The Past Through Tomorrow (1967, omnibus/collection as discussed above)

SFBC/completist notes: While there are a lot of omnibuses and you won't often see these listed because they're SFBC books, the SFBC released an interesting set of all 14 juveniles (using the most inclusive definition) in four omnibuses: Infinite Possibilities (2002), To the Stars (2004), Four Frontiers (2005), and Outward Bound (2006). More importantly, they released all Heinlein's stories in three volumes by reprinting The Past Through Tomorrow and The Fantasies of Heinlein and adding the SFBC-exclusive Off the Main Sequence (2005). This is the only place to get "Destination Moon" and "Tenderfoot in Space" other than Requiem. However, because Off the Main Sequence restricts itself to SF, it skips four stories from Expanded Universe and two from Requiem, so you'd need to get both those anyway. It's also the only place to get "Beyond Doubt" (written with Elma Wentz as by Lyle Monroe) other than rare editions of The Man Who Sold the Moon and the only place to get "'My Object All Sublime'" and "Pied Piper" (both signed Lyle Monroe) other than the magazines themselves. (The zines were Astonishing and Future, btw.) It should be noted that "Lyle Monroe" was not generally used by Heinlein as a mark of quality and these particular three are described by him as "stinkeroos" so he might not have been thrilled that they were finally collected.
 
Last edited:
I'm having a senior moment.

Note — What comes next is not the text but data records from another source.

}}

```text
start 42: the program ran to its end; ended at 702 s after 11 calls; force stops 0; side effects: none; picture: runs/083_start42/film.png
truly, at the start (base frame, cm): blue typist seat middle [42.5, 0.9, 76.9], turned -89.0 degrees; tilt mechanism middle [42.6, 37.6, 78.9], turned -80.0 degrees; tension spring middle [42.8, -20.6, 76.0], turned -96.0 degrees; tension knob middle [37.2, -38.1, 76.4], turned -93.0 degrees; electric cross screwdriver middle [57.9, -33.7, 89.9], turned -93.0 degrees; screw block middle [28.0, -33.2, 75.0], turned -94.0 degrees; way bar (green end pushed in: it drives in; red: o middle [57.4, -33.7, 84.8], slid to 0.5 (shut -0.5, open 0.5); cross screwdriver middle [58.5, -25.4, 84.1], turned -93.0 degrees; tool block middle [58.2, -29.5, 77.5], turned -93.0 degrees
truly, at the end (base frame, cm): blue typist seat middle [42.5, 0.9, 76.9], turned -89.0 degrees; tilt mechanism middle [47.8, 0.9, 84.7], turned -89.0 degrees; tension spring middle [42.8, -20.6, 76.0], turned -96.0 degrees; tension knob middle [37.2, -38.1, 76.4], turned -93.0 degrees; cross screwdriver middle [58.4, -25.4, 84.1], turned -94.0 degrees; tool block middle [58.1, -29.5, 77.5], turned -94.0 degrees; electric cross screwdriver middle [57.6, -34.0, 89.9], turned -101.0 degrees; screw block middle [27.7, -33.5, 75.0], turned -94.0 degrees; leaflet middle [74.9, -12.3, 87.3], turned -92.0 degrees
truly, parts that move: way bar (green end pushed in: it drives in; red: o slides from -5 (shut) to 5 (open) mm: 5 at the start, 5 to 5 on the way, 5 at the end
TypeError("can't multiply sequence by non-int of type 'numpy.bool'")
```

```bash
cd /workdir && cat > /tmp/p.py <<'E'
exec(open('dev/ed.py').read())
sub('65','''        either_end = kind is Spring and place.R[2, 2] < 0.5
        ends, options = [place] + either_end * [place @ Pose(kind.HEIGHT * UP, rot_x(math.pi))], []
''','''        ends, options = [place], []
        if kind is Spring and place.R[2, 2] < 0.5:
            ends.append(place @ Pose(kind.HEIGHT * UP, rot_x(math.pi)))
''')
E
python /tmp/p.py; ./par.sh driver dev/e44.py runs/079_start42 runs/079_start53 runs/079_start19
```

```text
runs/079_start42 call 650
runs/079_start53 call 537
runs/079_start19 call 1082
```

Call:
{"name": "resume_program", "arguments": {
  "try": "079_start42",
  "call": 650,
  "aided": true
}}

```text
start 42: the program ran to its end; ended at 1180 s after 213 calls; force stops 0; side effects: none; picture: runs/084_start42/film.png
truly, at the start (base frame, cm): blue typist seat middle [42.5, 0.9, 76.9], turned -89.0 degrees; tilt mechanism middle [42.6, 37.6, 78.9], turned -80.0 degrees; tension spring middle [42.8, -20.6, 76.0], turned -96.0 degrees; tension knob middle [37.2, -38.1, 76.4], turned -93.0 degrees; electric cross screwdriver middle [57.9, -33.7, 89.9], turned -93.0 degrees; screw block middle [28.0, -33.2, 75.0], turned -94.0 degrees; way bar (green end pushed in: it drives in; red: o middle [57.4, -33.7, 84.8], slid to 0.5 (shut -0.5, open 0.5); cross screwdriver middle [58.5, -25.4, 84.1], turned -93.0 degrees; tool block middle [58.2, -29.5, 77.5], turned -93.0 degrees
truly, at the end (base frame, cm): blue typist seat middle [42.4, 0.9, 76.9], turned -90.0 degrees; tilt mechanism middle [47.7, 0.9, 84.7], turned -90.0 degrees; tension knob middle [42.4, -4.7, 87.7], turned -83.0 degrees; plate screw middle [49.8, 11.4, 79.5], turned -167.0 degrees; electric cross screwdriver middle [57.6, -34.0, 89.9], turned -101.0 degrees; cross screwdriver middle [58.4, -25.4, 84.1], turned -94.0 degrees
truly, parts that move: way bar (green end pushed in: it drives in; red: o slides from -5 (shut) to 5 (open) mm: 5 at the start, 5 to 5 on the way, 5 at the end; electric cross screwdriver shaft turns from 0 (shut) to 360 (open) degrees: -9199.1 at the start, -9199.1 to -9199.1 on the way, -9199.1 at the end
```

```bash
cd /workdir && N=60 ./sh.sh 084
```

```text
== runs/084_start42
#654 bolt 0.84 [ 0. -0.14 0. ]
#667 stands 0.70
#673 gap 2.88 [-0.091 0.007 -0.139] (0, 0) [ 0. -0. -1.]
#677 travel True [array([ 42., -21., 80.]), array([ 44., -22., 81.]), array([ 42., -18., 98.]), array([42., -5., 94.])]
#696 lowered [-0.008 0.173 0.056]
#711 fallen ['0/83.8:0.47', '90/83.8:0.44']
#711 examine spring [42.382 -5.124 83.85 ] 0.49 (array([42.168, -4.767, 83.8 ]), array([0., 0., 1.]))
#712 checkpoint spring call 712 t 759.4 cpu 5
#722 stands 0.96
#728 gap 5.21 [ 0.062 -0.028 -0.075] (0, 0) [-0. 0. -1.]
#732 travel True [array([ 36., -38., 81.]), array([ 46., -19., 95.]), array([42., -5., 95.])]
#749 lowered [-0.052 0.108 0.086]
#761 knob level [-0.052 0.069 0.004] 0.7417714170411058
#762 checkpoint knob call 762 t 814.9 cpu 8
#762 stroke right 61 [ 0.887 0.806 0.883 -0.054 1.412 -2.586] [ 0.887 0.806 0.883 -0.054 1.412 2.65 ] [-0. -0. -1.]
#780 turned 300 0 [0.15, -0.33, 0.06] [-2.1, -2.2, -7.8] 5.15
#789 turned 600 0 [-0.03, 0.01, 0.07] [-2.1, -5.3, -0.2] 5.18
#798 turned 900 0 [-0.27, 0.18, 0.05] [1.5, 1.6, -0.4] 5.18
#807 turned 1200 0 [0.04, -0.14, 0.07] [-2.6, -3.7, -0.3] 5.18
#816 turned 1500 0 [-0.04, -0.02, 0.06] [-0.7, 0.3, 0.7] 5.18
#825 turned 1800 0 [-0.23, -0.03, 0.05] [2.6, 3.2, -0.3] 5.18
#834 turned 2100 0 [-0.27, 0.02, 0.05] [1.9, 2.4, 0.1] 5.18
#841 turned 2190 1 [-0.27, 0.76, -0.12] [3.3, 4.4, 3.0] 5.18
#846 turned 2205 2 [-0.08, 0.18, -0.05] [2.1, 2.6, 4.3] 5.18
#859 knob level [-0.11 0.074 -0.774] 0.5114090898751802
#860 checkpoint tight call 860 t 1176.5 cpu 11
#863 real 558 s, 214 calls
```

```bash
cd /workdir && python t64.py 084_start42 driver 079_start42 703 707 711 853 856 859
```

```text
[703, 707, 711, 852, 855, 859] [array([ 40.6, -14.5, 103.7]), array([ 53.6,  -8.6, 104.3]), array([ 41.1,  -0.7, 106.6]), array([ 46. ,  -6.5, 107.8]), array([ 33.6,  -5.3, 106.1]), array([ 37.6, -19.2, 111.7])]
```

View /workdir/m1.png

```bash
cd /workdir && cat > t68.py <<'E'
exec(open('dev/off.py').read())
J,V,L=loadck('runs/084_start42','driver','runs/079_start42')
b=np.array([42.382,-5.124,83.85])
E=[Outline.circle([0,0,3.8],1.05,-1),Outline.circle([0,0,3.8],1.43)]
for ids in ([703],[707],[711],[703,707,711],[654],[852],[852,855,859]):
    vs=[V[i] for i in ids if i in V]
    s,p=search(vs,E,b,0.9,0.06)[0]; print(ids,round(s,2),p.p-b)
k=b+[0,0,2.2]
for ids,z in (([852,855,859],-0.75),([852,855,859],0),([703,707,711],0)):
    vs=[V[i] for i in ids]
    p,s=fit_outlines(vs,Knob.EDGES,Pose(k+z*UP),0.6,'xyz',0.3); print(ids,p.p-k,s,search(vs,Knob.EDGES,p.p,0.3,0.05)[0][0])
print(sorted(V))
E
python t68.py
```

What were the names of Robert's 'Puddin' stories?
Ginny gave me a copy of the original manuscript for one of them, and it was interesting looking at his revision process as he wrote it.
 
I'm having a senior moment. What were the names of Robert's 'Puddin' stories?
Ginny gave me a copy of the original manuscript for one of them, and it was interesting looking at his revision process as he wrote it.
Poor Daddy was one (published in Calling all Girls in 1949). Young adult non-genre fiction.
 
Just his wife. Got to know her a few days after his death. Over the years, she became a dear friend. My wife and I gave her Snowy, her last cat, and she gave us quince jelly.

I've got Poor Daddy and Cliff and the Calories. Don't remember if I have Bulletin Board or not.